Chopped Liver - traditional recipe for chopped chicken livers with schmaltz and gribenes. Deli-style Jewish holiday recipe for Passover, Rosh Hashanah, or just because.

Provided by Tori Avey

Categories     Appetizer

Time 1h45m

Number Of Ingredients 8

1 1/2 lbs chicken livers
1/4 cup schmaltz, divided ((see note below))
2 large onions, (sliced (for a sweeter chopped liver, use up to 4 onions))
5 hard boiled eggs, (peeled and diced (divided))
Salt, (to taste)
Black pepper, (to taste)
1/2 cup gribenes ((optional - see note below))
2 tbsp minced fresh parsley for garnish ((optional))

Steps:

  • Prepare schmaltz and gribenes ahead of time, or purchase schmaltz from your local kosher market. Goose fat or duck fat can be used in place of schmaltz if desired. Prepare the livers by cutting off any tough pieces or stringy tendons. You should also cut away any pieces of liver that look discolored, yellow or strange. This is pretty much the worst prep job ever, as uncooked liver has a soft and slimy texture, so make sure this step is done by someone with a strong stomach.
  • Add 2 tbsp schmaltz or oil into a large cast iron or nonstick skillet and melt over medium heat. Put half of the chicken livers into the skillet and fry them for 3 minutes on each side (about 6 minutes total).
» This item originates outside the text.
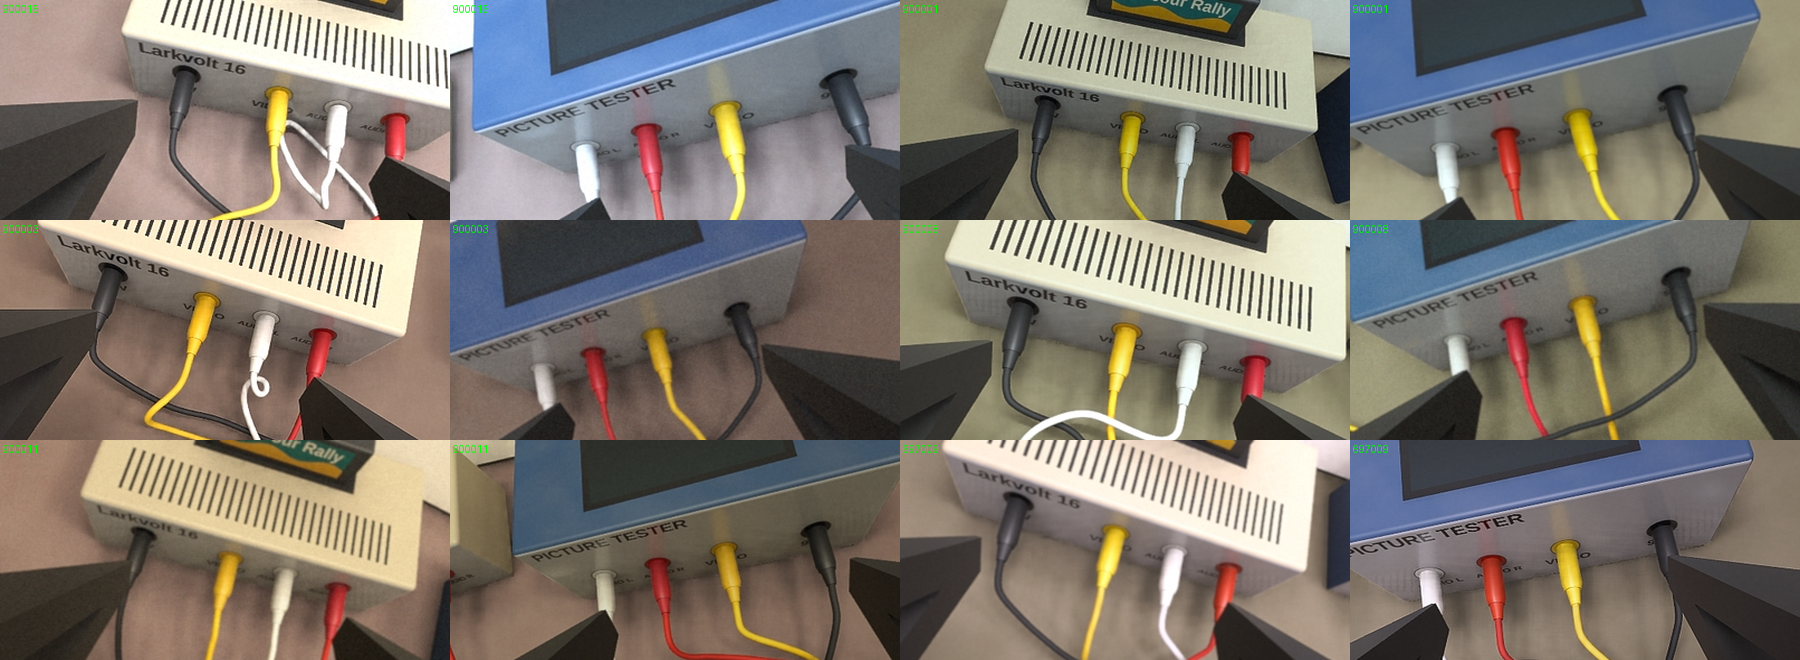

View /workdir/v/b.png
Season the livers generously with salt and pepper as they are cooking. *Note: If you plan to kosher your chicken livers by broiling them prior to making chopped liver, you will only need to sauté them in the skillet for about 1 minute on each side. Koshering the livers cooks them, so there is no need to sauté them for a long period of time. Be careful not to overcook or burn the livers, or they will become dry.
  • After cooking, livers should be firm and browned on the outside while slightly pink on the inside. They will continue to cook internally after you remove them from the skillet; don't overcook them, or they will turn dry. When the livers are brown and firm, pour them into a medium-size mixing bowl along with the leftover schmaltz/oil from the pan. Add another 2 tbsp of schmaltz/oil to the skillet, melt it, and fry the remaining livers repeating the same process as above. Add the livers and leftover schmaltz/oil from the pan to the mixing bowl.
  • The skillet should now be seasoned with schmaltz or oil, so you don't need to grease the pan again. Add the onion slices to the skillet and reduce heat to medium low.Cover the skillet and let the onion cook undisturbed over medium low heat for 10 minutes. Check once or twice during cooking just to make sure they are not over-browning or starting to burn. The onions should be softening, but not darkening at this point. This "steaming" process kick-starts the caramelization needed for sweetness in the chopped livers.
  • Uncover the skillet, stir the onions, and continue to sauté them for another 30-40 minutes, adjusting heat as needed to keep the onions from burning. Ideally the onions should be deeply caramelized, tender and sweet - this is what gives Jewish chopped liver its trademark savory-sweetness.Don't try to speed up the caramelization process, it takes time-- and that's ok. Good things are worth waiting for. When the onions have reduced to about 1/3 of their original size and are soft, sweet, and golden, they're ready.
  • Add the cooked onions to the mixing bowl along with 4 of the diced hard boiled eggs and the ½ cup of gribenes (optional). Season all ingredients generously with salt and pepper.
  • Now it's time to chop all of the ingredients together into a blended mix. There are various schools of thought on the "right" way to chop liver. The old fashioned way is to chop it by hand with a knife, mincing and mincing until it resembles a rough pâté.
  • Another popular method is using a meat grinder. I use a meat grinding attachment on my Kitchen Aid mixer on the fine hole setting. Works like a charm.If you want to take a more modern approach, fit your food processor with a metal blade. Place all ingredients into the processor and pulse for about 30 seconds, stirring once halfway through processing, until a roughly textured paste forms.
  • Whatever method you choose, it's important to taste the chopped liver once it is ground. Add salt or pepper to taste, if desired. Be a bit generous with the seasoning, as the liver is best served chilled and the seasoning won't taste as strong after chilling.
  • Chill the chopped liver in the refrigerator until ready to serve. Garnish with remaining diced hardboiled egg and minced parsley.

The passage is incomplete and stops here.